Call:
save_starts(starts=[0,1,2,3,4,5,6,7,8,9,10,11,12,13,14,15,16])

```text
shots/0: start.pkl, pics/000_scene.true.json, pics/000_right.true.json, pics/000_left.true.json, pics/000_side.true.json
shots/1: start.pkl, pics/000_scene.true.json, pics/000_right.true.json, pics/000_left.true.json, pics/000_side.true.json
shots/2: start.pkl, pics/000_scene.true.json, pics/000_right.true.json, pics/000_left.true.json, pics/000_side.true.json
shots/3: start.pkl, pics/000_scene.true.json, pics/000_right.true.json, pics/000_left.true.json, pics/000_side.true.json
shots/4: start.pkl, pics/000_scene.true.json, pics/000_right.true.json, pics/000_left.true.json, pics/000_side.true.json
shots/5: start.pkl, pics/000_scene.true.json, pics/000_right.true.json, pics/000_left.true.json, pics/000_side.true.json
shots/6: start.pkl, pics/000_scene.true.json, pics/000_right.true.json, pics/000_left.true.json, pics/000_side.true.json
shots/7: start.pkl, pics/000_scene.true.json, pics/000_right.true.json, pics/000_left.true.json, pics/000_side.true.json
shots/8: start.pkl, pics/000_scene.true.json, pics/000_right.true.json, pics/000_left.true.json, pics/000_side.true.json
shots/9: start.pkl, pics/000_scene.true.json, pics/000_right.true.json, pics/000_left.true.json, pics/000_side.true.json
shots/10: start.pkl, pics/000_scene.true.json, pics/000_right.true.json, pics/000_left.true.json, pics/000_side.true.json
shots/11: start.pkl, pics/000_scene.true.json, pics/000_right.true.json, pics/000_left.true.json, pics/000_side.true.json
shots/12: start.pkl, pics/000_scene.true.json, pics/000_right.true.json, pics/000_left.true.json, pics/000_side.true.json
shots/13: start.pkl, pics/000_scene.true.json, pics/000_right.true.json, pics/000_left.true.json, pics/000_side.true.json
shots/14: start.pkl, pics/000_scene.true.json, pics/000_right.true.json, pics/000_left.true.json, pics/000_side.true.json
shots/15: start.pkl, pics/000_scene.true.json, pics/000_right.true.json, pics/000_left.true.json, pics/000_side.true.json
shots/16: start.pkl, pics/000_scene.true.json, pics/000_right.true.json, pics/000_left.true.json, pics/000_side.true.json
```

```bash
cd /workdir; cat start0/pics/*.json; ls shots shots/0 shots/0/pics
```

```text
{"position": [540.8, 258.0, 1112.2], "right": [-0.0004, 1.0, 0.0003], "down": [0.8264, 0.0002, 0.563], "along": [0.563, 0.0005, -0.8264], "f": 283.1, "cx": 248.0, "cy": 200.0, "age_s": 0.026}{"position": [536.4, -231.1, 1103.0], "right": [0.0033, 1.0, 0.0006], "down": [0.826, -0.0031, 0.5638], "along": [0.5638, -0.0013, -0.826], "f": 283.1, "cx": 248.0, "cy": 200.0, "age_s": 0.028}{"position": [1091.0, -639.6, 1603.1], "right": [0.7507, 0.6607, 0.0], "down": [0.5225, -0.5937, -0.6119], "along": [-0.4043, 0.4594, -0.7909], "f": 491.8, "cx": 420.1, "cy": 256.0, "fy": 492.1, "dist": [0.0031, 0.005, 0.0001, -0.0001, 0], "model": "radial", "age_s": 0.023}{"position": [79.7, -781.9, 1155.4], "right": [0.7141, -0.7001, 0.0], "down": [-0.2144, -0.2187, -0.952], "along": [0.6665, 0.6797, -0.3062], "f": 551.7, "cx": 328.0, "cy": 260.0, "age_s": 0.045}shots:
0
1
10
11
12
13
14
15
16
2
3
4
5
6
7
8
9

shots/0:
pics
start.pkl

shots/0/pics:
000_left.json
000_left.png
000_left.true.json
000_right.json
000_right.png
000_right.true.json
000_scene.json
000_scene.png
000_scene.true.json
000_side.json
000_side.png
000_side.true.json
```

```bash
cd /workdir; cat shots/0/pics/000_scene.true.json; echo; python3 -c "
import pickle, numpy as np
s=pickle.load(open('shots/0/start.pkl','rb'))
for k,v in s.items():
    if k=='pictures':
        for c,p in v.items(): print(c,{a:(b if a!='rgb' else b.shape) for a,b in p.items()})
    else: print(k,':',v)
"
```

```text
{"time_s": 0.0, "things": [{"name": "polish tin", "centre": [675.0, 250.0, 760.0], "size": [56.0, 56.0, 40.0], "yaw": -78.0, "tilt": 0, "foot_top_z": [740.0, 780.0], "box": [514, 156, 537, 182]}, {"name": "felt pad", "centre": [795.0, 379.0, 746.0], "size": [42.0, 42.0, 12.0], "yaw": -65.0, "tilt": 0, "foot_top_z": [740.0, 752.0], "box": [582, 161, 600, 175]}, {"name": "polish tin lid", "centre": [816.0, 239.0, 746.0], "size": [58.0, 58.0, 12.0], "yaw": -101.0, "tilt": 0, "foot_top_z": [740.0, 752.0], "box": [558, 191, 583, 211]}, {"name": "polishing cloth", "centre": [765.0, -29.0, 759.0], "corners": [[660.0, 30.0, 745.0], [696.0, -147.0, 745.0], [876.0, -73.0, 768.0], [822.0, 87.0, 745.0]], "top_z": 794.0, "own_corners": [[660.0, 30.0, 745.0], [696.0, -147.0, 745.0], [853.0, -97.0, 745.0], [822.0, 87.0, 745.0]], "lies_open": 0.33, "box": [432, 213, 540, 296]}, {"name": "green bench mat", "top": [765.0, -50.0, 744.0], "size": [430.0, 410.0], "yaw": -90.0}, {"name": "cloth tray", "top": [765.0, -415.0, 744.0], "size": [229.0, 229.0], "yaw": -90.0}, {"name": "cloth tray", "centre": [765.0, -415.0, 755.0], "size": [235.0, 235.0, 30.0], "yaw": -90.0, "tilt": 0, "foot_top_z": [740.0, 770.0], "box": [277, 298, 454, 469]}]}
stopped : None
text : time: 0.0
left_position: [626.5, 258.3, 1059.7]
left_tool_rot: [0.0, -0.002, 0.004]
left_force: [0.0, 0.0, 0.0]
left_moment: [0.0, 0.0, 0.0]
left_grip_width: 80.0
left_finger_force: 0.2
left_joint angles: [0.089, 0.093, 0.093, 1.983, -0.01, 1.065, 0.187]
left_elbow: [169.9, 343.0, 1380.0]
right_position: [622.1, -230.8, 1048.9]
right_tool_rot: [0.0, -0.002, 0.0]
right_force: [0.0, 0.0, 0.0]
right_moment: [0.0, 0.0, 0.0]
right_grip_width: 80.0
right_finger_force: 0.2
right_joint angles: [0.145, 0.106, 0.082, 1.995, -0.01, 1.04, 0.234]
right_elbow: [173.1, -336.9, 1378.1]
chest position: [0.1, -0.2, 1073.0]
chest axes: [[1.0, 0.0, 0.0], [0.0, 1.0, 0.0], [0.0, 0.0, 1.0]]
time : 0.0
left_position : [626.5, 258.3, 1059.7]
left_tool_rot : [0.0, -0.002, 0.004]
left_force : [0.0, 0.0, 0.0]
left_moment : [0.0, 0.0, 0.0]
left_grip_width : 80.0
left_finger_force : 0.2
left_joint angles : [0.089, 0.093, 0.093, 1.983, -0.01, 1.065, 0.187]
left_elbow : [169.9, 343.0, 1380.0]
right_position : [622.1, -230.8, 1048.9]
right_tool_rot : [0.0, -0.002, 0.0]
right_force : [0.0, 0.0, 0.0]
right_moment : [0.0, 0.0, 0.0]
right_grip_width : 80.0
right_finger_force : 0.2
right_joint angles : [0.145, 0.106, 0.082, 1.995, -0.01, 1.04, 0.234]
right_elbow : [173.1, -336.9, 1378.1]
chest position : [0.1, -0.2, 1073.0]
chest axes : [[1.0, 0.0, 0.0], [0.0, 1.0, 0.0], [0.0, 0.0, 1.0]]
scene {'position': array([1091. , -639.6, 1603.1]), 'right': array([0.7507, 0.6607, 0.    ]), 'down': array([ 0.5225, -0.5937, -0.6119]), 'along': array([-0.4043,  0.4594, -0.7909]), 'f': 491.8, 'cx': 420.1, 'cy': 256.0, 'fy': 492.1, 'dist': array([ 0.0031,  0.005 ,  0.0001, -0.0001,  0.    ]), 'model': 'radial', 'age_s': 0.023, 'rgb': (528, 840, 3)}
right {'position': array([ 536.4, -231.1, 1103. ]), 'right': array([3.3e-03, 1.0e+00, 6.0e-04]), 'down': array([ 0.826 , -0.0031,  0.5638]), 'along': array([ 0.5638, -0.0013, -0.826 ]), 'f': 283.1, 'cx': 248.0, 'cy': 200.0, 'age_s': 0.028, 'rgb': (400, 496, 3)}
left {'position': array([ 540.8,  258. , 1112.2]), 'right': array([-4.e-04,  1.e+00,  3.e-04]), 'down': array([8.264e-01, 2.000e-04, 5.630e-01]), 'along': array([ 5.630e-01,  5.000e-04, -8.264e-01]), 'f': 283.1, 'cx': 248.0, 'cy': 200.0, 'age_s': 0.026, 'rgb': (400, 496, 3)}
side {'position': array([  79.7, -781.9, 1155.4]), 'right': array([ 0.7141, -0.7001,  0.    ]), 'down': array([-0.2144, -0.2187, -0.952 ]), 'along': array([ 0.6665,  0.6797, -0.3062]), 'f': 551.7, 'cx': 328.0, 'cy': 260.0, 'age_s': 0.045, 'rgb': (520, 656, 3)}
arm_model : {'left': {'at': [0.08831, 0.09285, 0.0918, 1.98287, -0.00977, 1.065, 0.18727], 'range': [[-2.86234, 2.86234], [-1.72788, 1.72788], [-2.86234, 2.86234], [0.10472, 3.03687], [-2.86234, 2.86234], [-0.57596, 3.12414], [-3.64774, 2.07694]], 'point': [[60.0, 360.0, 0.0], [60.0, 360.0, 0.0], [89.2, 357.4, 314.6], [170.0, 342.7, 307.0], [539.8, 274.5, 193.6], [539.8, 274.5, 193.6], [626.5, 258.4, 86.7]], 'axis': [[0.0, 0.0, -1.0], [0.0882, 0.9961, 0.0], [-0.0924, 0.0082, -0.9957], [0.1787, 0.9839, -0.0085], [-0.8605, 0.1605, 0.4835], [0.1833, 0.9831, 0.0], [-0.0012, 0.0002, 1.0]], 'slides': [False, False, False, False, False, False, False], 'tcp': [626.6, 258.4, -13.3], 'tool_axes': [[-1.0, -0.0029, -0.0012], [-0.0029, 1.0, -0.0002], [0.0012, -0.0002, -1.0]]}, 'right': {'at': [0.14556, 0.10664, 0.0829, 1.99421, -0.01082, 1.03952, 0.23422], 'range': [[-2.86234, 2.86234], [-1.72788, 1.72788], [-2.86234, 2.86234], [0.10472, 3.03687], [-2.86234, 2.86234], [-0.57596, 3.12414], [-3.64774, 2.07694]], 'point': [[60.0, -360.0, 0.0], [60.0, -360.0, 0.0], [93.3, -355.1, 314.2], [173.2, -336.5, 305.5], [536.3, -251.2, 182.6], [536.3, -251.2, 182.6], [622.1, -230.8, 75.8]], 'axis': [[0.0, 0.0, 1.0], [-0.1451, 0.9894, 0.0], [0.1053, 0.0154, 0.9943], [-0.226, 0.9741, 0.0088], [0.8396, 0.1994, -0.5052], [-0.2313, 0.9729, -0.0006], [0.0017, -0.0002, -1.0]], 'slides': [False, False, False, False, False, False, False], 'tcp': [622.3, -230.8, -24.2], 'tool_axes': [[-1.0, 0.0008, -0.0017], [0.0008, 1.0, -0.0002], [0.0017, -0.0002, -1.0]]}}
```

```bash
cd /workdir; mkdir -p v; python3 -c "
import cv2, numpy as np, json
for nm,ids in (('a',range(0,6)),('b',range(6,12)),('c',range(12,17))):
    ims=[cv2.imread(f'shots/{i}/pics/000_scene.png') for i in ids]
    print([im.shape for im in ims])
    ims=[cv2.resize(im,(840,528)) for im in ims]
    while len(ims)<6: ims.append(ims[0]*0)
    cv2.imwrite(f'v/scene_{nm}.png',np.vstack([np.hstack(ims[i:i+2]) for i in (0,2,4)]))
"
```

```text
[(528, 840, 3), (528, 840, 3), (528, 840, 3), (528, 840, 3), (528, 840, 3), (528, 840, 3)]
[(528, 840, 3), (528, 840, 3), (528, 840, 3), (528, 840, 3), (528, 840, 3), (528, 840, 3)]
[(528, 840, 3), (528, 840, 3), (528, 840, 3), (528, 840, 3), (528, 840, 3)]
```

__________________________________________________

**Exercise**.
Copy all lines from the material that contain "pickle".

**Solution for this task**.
import pickle, numpy as np
s=pickle.load(open('shots/0/start.pkl','rb'))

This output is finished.